FunctionReturn TypeDescription
avg(X)REALAverage of all non-NULL values of X
count(X)INTEGERNumber of rows where X is not NULL
count(*)INTEGERTotal number of rows in the group
group_concat(X)TEXTConcatenation of non-NULL values of X, comma-separated
group_concat(X, Y)TEXTConcatenation of non-NULL values of X, separated by Y
string_agg(X, Y)TEXTAlias for group_concat(X, Y) (PostgreSQL compatibility)
max(X)same as XMaximum non-NULL value of X
min(X)same as XMinimum non-NULL value of X
sum(X)INTEGER or REALSum of non-NULL values. Returns NULL if all values are NULL
total(X)REALSum of non-NULL values.

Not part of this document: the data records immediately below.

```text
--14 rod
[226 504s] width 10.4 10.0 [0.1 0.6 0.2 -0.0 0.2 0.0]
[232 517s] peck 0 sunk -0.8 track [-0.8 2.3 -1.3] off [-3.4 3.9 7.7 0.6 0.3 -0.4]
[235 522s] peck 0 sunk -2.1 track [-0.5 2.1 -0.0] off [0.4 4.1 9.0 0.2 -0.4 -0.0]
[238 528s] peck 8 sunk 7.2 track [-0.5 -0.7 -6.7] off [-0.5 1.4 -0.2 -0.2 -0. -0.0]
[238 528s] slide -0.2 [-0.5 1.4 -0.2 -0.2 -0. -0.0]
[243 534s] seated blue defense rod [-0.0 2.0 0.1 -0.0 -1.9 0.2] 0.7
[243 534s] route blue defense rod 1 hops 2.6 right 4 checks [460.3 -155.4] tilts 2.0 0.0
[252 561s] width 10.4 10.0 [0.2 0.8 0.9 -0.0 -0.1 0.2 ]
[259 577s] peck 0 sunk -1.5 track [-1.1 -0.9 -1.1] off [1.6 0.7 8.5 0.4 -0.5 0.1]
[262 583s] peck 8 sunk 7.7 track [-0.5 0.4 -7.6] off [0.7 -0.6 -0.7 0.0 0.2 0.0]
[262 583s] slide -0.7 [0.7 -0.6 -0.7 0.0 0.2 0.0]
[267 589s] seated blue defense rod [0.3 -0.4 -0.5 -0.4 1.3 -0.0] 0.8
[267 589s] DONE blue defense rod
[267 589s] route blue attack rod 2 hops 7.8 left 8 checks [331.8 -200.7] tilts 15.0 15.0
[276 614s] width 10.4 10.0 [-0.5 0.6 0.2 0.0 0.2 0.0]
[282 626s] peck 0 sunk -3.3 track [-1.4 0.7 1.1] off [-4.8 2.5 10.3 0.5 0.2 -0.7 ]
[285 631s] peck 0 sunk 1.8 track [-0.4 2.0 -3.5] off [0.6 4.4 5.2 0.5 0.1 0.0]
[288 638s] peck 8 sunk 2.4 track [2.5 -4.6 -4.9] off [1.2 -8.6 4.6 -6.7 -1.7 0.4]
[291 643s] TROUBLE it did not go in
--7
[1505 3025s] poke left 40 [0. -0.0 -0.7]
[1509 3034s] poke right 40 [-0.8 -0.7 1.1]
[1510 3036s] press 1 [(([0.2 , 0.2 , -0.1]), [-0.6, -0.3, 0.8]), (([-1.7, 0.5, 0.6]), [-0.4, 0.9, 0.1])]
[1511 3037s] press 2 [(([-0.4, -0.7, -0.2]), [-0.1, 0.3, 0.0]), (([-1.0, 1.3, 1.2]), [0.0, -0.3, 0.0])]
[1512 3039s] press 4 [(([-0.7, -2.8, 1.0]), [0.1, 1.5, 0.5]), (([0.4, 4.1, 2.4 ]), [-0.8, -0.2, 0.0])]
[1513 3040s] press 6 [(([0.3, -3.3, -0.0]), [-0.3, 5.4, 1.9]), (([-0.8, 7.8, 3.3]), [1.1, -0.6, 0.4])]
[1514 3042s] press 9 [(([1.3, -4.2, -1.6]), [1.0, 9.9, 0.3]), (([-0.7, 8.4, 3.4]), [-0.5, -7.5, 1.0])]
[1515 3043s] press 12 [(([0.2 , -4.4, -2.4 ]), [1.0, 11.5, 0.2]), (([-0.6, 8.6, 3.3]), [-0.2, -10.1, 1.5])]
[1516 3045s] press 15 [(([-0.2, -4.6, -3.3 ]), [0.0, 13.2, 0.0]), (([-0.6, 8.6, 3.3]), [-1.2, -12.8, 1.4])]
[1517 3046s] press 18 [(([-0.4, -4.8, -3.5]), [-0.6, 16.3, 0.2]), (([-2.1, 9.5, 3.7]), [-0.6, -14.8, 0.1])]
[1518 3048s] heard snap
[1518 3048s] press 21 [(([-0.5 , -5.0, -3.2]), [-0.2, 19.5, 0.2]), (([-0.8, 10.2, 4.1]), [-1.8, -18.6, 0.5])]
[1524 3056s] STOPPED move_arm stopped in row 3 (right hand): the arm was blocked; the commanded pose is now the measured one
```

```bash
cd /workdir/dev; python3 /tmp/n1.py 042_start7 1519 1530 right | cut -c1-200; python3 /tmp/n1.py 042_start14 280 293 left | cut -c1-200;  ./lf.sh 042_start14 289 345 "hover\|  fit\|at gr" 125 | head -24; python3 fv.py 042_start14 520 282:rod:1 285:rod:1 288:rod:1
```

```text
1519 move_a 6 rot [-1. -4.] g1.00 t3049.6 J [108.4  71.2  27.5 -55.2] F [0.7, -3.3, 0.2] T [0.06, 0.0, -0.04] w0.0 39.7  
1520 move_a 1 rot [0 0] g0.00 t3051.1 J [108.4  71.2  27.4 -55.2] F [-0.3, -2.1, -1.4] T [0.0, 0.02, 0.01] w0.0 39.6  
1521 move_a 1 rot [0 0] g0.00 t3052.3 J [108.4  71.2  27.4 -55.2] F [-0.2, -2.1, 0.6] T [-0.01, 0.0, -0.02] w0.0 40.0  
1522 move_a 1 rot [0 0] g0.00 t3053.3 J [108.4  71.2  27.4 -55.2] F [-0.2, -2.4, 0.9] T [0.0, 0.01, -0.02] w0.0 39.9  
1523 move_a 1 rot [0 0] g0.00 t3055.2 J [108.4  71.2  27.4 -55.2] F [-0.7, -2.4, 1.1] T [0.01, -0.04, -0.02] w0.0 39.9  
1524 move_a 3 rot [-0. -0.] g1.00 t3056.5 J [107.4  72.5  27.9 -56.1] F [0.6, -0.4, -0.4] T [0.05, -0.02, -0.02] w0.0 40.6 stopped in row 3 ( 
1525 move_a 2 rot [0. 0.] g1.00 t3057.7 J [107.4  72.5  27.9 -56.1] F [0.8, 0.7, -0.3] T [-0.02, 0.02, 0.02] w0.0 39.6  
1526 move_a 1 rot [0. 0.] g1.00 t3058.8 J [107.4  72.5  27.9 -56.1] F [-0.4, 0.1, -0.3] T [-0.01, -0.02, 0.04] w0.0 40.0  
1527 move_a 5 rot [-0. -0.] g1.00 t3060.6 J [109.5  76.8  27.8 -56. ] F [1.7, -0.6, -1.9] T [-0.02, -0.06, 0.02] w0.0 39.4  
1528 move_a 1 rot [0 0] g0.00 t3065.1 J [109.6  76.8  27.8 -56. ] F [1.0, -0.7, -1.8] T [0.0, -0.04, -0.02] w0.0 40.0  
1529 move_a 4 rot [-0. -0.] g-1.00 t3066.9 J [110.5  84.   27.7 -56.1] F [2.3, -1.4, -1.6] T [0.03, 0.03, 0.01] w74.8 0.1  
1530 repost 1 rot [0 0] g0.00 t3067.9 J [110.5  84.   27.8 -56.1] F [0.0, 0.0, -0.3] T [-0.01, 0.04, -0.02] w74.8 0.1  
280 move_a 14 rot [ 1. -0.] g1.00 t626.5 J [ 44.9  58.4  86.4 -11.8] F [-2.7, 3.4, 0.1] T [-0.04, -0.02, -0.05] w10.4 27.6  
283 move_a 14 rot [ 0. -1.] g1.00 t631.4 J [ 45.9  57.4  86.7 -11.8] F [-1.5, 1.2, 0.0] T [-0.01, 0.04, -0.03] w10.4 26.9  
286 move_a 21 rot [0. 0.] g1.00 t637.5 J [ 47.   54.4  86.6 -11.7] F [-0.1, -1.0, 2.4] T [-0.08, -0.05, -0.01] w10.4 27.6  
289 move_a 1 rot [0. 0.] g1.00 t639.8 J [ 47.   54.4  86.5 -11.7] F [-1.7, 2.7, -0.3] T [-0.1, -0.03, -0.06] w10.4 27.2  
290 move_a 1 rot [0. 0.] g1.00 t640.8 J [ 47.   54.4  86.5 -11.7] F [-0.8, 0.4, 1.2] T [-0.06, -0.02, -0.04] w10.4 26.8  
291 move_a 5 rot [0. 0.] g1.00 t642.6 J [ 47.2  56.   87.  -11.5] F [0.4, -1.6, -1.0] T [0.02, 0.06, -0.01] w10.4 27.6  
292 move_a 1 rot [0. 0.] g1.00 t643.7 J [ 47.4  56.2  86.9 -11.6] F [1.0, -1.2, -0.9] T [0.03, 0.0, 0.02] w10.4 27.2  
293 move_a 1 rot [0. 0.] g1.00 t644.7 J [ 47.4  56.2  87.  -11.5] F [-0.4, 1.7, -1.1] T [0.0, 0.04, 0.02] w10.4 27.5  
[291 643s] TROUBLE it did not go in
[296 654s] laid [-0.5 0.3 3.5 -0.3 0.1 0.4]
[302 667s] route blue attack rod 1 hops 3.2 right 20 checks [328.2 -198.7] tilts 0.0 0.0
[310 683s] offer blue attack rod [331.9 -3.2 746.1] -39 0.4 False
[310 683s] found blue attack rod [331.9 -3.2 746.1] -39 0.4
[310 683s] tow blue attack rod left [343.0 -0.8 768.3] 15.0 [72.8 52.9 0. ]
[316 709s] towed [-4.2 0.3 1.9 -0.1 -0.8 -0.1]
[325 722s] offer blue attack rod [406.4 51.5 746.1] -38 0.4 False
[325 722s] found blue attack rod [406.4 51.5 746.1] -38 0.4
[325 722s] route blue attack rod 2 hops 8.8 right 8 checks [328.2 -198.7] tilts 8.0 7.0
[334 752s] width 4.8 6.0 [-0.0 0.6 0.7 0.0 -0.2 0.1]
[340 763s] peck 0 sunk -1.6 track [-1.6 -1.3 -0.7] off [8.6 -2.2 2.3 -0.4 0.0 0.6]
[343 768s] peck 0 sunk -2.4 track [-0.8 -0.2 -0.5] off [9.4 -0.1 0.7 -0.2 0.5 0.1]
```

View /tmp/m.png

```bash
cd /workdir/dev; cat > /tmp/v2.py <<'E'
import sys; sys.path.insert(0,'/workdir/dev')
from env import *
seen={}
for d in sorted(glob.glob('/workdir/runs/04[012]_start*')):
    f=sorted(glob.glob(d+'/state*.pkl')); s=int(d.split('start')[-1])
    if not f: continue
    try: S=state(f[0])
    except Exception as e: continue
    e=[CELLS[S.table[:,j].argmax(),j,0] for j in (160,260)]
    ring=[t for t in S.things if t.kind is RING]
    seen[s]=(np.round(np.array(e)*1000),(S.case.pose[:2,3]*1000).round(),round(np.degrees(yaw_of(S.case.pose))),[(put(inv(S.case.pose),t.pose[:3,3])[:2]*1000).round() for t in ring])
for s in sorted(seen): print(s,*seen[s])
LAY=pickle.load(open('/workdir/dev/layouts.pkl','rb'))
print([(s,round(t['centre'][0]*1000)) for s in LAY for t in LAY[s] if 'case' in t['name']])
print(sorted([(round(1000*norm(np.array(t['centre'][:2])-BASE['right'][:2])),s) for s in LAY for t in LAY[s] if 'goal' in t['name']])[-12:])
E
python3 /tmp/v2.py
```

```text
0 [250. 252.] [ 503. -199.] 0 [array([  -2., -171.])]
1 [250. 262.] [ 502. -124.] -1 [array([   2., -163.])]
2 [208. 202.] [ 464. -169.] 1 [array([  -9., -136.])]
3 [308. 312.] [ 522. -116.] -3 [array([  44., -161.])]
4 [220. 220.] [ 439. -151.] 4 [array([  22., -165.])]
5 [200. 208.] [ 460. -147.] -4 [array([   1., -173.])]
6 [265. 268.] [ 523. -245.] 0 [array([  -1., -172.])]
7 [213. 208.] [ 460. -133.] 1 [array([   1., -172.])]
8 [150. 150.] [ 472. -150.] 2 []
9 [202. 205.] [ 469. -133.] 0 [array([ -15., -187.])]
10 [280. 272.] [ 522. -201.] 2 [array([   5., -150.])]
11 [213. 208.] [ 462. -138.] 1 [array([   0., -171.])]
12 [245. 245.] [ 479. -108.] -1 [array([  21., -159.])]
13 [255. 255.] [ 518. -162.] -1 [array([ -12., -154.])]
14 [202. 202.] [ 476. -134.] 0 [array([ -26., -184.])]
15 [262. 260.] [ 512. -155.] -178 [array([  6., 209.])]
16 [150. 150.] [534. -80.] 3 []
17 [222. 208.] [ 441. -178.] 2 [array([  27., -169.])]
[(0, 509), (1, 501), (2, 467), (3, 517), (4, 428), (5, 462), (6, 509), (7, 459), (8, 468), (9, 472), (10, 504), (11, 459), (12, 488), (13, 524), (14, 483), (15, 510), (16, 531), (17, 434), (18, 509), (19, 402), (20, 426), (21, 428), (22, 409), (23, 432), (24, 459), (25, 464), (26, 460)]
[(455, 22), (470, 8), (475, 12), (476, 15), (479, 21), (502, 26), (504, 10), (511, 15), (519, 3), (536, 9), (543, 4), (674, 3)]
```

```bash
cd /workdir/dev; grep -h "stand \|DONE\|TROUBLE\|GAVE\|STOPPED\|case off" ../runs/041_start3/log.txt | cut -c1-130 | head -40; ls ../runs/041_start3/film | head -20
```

Always returns REAL; returns 0.0 if all values are NULL
array_agg(X)BLOB (array)Collects all values into an array (Turso extension)
stddev(X)REALPopulation standard deviation (Turso extension)

Examples

The examples below use this table:
CREATE TABLE sales (
    id       INTEGER PRIMARY KEY,
    region   TEXT,
    product  TEXT,
    amount   REAL,
    quantity INTEGER
);

INSERT INTO sales VALUES
    (1, 'North', 'Widget', 100.00, 5),
    (2, 'North', 'Gadget', 250.00, 2),
    (3, 'South', 'Widget', 150.00, 8),
    (4, 'South', 'Gadget', NULL,   3),
    (5, 'North', 'Widget', 200.00, NULL),
    (6, 'South', 'Widget', 175.00, 6);

avg(X)

Returns the average of all non-NULL values as REAL. Returns NULL if all values are NULL.
SELECT avg(amount) FROM sales;
-- 175.0

SELECT region, avg(amount) AS avg_amount
FROM sales
GROUP BY region;
regionavg_amount
North183.33…
South162.5
avg(X) ignores NULL values in both the sum and the count. The NULL amount in the South region is excluded from both numerator and denominator.

count(X) / count(*)

count(X) counts rows where X is not NULL. count(*) counts all rows including those with NULL values.
SELECT count(*) FROM sales;       -- 6 (all rows)
SELECT count(amount) FROM sales;  -- 5 (excludes the NULL row)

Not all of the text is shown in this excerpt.